The car stopped before the ghetto gate opposite the Tlomatskie Synagogue. Horst handed Chris a Kennkarte and special papers. “Into the ghetto. These papers will keep you out of police hands until you find your friends. In three days I’ll turn in a report you are missing. That should give you enough time to get buried in there.”
“I am afraid I have no friends left,” Chris said.
“Don’t be too sure. Jews have an Infallible intelligence system. They will somehow know how the extermination-camp report was spirited out of Poland.”
Chris got out of the car. “You’re one for the books.”
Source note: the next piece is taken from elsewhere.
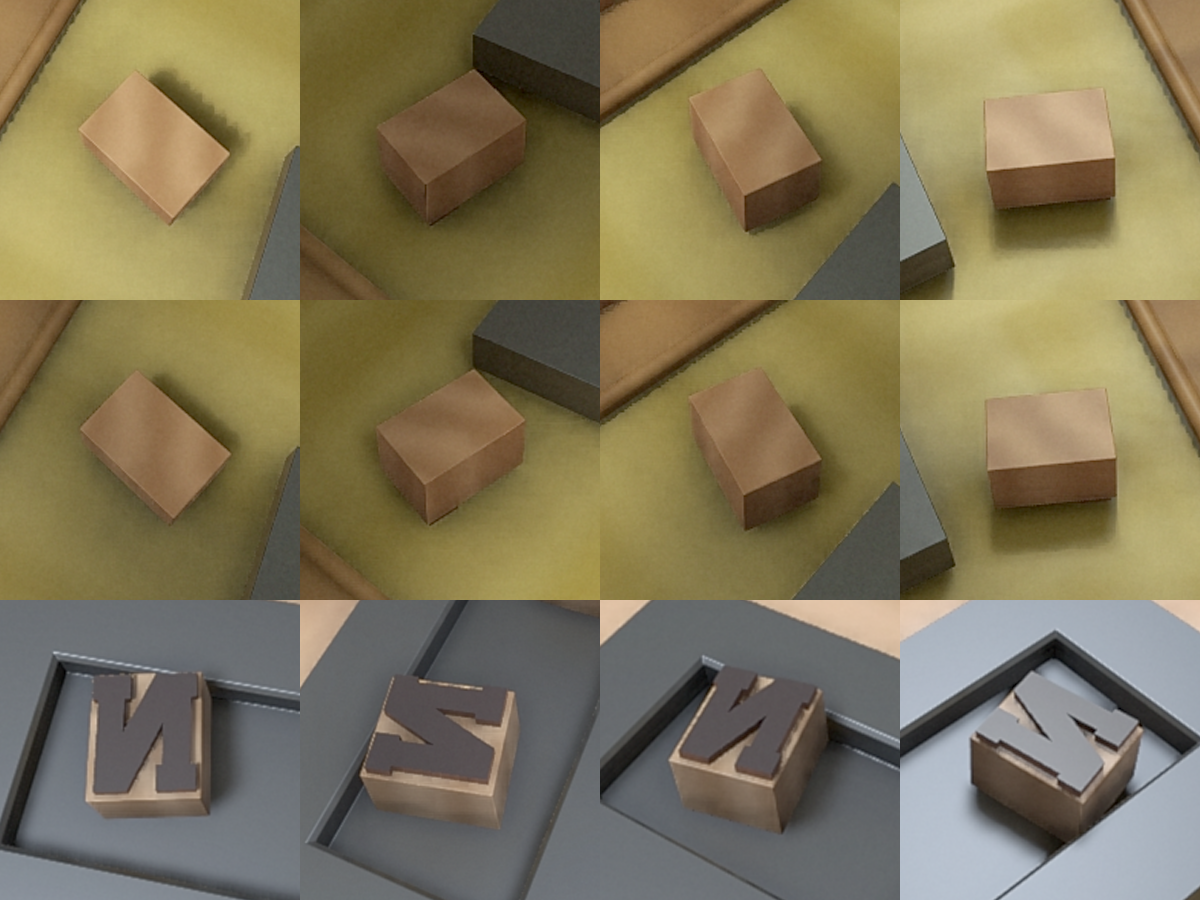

“Well, three cheers for the final triumph of morality in men. If we ever run across one another after the war, put in a good word for me. There is always a demand for ex-German barons as gardeners, bartenders, villain parts in movies. I am a man of many talents.” He sped away.
The ghetto streets were devoid of life. Chris turned up his coat collar and walked aimlessly through the swirls of snow. Eyes were on him from the rooftops the instant he entered. He wandered until he grew weary. Where to go? Whom to see? What a strange ending. Were there people behind the stillness? Was there life left?